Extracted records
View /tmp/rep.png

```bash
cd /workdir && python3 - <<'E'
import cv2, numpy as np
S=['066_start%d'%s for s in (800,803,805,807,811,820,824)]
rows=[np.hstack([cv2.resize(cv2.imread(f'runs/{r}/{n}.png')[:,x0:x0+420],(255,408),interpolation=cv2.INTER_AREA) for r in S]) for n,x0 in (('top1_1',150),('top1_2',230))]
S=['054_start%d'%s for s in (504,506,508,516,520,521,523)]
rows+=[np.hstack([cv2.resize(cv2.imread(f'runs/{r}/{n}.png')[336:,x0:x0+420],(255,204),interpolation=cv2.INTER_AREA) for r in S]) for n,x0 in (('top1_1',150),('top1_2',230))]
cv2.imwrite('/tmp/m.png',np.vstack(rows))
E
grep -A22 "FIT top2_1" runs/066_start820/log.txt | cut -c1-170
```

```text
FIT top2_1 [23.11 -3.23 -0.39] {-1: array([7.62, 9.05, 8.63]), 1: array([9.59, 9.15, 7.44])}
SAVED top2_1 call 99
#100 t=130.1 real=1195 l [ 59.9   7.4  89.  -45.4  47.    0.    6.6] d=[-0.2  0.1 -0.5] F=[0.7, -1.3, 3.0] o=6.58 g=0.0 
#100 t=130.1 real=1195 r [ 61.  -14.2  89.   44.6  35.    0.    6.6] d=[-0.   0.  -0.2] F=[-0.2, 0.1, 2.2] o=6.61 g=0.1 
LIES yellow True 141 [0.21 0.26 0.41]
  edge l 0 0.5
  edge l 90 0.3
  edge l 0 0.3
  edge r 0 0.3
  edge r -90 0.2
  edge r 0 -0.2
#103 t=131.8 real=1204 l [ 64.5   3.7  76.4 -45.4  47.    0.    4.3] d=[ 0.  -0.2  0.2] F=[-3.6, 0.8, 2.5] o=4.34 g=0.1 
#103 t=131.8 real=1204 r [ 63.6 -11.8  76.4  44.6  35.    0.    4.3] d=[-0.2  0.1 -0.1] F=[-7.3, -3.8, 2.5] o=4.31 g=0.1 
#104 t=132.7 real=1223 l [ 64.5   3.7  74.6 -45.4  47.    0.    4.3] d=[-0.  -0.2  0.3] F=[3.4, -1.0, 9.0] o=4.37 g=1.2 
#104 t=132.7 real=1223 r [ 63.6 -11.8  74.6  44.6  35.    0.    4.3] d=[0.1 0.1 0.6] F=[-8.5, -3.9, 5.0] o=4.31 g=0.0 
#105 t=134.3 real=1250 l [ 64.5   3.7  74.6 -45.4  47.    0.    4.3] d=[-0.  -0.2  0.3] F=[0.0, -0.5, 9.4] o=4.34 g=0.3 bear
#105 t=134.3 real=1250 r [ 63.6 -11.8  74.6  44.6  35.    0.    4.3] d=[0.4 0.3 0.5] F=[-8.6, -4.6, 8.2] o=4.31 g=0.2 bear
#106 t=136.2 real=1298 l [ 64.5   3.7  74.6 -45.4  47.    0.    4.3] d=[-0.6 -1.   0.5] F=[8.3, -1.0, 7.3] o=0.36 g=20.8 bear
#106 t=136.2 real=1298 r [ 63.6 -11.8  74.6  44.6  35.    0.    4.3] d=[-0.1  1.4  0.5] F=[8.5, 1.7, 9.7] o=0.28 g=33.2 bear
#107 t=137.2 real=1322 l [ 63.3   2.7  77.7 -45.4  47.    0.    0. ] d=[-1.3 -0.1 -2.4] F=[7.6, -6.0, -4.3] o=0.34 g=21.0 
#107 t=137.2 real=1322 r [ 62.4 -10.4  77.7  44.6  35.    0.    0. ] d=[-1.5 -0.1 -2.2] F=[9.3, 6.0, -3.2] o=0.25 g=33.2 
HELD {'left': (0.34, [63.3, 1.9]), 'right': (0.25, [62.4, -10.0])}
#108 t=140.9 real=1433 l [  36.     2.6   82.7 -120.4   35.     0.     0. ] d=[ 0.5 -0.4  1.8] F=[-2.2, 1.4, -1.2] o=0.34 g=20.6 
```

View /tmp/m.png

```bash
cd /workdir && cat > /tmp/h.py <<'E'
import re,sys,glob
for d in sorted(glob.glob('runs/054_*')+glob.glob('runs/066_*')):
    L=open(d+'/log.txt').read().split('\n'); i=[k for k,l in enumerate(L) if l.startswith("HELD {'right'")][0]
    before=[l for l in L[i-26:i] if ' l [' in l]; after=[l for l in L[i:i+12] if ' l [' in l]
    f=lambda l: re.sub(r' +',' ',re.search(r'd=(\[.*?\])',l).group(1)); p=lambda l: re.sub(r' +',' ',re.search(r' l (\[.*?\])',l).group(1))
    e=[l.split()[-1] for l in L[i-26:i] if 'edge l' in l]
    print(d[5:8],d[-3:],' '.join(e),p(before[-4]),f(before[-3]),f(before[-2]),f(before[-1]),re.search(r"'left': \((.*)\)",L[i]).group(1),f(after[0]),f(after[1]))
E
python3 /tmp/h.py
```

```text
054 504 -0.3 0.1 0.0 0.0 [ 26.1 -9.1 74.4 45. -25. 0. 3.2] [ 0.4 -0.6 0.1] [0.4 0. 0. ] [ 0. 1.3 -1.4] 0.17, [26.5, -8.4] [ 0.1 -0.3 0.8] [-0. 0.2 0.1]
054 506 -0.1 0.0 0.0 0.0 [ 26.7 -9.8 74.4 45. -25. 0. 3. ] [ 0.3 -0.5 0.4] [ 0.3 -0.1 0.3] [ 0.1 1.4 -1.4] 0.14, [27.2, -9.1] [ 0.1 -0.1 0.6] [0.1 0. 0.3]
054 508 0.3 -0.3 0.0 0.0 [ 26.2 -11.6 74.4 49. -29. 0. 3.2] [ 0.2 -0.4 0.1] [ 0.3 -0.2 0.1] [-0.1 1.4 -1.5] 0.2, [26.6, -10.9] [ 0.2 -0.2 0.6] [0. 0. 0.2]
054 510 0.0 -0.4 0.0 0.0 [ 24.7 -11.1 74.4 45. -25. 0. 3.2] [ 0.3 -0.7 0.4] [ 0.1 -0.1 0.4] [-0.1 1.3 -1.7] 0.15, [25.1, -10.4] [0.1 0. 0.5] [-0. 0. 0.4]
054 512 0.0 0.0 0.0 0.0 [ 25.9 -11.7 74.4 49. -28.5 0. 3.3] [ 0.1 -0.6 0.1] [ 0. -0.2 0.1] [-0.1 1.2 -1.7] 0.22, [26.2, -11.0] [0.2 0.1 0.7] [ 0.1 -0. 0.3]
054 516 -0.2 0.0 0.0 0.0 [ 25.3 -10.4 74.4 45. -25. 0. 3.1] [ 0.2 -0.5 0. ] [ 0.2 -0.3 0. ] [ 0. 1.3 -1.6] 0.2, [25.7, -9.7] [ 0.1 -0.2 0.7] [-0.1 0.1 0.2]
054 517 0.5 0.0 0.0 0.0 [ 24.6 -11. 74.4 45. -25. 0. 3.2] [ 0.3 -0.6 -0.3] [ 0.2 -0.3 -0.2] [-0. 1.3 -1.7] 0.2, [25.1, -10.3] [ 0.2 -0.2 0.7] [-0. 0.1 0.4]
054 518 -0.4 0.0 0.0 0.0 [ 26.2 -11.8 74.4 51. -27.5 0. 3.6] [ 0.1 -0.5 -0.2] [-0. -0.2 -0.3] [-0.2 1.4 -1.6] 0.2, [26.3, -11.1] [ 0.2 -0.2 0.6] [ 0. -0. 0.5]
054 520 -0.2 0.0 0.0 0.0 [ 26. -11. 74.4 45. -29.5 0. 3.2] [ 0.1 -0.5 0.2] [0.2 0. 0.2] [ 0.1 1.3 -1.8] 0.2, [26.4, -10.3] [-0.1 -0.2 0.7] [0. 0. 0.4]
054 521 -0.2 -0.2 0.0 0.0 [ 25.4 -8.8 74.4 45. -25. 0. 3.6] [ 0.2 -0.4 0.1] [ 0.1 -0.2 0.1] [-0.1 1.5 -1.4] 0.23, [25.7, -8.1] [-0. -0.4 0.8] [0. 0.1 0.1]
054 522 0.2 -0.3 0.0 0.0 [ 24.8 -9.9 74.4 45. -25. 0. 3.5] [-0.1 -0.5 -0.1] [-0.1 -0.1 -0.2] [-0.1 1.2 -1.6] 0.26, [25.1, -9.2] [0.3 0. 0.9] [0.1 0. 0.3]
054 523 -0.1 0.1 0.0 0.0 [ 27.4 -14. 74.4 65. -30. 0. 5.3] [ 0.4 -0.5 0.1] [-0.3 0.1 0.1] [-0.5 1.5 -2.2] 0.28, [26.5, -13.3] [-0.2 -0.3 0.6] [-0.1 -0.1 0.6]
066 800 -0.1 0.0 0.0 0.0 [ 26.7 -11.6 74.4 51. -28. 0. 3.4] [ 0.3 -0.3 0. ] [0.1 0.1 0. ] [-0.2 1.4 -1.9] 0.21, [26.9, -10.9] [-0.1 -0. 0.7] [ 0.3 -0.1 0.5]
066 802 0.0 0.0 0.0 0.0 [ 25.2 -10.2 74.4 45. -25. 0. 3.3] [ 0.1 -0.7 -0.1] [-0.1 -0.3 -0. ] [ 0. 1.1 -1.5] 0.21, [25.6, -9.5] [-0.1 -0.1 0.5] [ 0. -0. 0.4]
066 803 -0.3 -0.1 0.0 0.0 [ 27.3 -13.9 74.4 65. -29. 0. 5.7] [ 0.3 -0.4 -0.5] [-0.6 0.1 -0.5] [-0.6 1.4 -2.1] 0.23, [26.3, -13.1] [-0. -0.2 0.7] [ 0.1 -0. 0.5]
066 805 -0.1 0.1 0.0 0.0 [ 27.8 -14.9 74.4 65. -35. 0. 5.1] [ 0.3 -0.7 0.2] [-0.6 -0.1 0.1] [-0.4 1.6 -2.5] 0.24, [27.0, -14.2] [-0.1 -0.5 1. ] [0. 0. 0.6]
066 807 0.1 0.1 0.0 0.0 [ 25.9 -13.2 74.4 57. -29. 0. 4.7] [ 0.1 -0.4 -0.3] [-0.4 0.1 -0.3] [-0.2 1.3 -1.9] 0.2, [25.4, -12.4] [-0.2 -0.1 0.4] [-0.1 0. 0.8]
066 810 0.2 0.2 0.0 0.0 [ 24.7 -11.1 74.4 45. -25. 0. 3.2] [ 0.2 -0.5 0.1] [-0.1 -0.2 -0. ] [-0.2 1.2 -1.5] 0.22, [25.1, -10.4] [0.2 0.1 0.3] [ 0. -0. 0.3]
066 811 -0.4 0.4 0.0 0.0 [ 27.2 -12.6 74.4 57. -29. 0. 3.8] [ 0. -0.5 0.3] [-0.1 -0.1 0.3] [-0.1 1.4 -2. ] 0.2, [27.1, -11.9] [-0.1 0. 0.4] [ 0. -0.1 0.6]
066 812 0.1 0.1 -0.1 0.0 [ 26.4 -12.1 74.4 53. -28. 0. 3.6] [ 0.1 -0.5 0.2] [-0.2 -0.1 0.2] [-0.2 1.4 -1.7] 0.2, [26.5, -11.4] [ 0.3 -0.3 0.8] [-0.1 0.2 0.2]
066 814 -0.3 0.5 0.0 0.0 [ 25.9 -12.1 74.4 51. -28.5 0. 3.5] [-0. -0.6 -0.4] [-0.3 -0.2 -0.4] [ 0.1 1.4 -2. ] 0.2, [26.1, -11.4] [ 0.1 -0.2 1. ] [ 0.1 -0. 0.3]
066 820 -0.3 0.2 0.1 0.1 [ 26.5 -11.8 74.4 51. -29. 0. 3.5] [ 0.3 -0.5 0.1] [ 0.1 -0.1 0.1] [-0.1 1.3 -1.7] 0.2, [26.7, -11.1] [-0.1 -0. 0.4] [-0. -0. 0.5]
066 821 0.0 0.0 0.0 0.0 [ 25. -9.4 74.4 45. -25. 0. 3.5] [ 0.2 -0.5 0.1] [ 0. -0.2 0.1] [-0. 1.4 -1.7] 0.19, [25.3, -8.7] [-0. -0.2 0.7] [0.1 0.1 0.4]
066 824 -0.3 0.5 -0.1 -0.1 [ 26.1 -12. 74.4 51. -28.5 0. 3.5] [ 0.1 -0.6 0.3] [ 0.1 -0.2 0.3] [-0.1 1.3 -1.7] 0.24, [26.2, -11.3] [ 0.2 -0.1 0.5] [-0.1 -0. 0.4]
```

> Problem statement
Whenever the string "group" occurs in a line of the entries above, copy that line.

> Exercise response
    f=lambda l: re.sub(r' +',' ',re.search(r'd=(\[.*?\])',l).group(1)); p=lambda l: re.sub(r' +',' ',re.search(r' l (\[.*?\])',l).group(1))
    print(d[5:8],d[-3:],' '.join(e),p(before[-4]),f(before[-3]),f(before[-2]),f(before[-1]),re.search(r"'left': \((.*)\)",L[i]).group(1),f(after[0]),f(after[1]))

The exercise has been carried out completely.